FOR Bernard Dunleavy to live someone had to die.
It's a harsh, often unpalatable thought, yet Bernard like thousands of others across the country is living testimony to the success of the organ donor transplantation service.
It was five years ago that Bernard, now 63, was given a new heart at Wythenshawe Hospital, the heart of a girl who had died when the same age as Bernard's own daughter -18.
"Coming to terms with the fact that a family somewhere is mourning a loss, while you have been given an opportunity to live is one of the toughest things you have to come to terms with," said Bernard, a committed Catholic who, before the operation had been given just five months to live.
The transplant was the culmination of years of ill health and major operations to repair his badly damaged heart.

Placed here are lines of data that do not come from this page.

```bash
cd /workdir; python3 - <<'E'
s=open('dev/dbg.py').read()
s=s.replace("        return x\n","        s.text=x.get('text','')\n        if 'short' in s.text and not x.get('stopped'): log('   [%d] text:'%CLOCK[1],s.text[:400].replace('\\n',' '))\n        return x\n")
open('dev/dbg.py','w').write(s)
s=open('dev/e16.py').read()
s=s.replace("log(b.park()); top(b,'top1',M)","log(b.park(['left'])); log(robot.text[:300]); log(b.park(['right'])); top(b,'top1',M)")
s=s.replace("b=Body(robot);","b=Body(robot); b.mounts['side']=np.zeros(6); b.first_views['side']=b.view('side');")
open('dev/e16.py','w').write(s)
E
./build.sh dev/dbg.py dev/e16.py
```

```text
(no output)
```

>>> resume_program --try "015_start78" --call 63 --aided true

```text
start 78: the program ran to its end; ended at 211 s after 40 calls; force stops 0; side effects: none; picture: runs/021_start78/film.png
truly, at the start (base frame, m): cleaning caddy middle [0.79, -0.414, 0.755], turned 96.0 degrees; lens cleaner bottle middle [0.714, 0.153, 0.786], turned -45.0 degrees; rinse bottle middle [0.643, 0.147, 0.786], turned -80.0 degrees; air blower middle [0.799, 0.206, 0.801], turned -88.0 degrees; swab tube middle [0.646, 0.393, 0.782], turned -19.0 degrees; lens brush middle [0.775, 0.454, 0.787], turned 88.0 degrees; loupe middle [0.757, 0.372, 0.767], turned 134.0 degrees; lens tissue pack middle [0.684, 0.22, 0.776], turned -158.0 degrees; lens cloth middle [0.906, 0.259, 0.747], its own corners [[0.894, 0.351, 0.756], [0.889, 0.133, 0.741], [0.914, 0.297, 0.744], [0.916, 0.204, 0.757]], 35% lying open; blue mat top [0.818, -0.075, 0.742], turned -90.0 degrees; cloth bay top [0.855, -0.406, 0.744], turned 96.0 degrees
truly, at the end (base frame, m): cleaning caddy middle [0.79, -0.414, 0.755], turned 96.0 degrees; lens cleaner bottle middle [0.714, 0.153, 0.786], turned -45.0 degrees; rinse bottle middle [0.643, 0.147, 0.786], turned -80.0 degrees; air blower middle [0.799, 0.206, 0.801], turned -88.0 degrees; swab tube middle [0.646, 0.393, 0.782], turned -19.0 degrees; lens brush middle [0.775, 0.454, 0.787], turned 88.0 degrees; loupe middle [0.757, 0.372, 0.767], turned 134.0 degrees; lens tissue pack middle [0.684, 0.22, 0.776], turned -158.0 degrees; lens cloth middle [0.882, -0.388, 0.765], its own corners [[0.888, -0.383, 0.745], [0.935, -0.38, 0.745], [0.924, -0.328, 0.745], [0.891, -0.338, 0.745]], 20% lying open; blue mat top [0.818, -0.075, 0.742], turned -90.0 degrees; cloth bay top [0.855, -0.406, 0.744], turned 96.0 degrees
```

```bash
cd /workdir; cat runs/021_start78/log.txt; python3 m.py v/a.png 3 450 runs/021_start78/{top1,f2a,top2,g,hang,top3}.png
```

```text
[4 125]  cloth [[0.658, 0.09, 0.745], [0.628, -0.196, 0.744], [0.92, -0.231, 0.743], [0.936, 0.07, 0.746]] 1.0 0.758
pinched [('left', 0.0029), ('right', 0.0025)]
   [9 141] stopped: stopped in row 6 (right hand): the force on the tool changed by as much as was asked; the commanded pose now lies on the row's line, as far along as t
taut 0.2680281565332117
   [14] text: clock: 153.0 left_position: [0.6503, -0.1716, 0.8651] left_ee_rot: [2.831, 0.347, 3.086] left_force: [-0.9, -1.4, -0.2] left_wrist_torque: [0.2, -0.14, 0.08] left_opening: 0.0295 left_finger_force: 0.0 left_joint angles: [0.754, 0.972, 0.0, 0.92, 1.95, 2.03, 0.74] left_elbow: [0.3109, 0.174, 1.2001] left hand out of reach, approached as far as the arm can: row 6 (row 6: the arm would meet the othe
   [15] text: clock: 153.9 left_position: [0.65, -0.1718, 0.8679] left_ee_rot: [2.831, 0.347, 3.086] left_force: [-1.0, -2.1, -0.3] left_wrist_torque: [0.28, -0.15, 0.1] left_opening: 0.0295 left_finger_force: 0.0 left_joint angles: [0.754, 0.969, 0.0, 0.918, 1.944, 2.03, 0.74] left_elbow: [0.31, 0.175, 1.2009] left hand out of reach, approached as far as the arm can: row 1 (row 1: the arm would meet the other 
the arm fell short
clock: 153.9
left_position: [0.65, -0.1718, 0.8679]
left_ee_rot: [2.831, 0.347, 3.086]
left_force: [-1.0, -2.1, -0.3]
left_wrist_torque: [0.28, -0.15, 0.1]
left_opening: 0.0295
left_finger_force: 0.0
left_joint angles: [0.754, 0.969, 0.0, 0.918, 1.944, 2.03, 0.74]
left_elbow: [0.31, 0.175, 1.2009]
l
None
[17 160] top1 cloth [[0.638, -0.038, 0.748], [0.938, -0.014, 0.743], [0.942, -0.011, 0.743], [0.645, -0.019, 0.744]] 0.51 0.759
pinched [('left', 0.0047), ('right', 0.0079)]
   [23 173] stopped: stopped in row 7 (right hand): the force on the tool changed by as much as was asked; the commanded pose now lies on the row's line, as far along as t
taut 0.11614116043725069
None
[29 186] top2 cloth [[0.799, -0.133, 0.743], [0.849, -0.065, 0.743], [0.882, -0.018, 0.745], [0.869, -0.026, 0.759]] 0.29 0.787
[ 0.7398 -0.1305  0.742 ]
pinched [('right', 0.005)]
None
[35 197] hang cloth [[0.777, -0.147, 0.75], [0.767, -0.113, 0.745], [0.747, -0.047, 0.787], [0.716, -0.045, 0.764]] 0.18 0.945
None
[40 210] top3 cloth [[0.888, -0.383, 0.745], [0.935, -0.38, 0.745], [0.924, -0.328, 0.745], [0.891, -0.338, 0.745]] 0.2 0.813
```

During the early 1990s Bernard's condition deteriorated to such a point that he was forced to give up his lecturing job at Bolton College and endured a poor quality of life, until he himself broached the subject of a transplant with surgeons at Wythenshawe.
"My family thought it was a terrible thing, far too risky but I knew it was the only real chance. I had very little in the way of quality of life, even speaking for long periods was too much for me and there was simply no option," said Bernard, who lives in Bury.
It's reckoned 3,000 people took on a new lease of life last year and a further 3,000 regained their eyesight through corneal transplant. All were reliant on people carrying organ donor cards.
To highlight the need for donors and encourage more to take the simple step of carrying donor cards, Bolton Rotary Club with Bernard's support will be in Bolton's Crompton Place Shopping Centre tomorrow and Saturday. Information and advice from medical and surgical specialists and recipients such as Bernard will be on hand to answer the public's questions.
"We hope to demonstrate to the public just how easy it is to become an organ donor and how their wishes will be registered which will ease the ordeal of dependants and loved ones at a traumatic and emotional time," said Bolton Rotary Club official George Mortimore.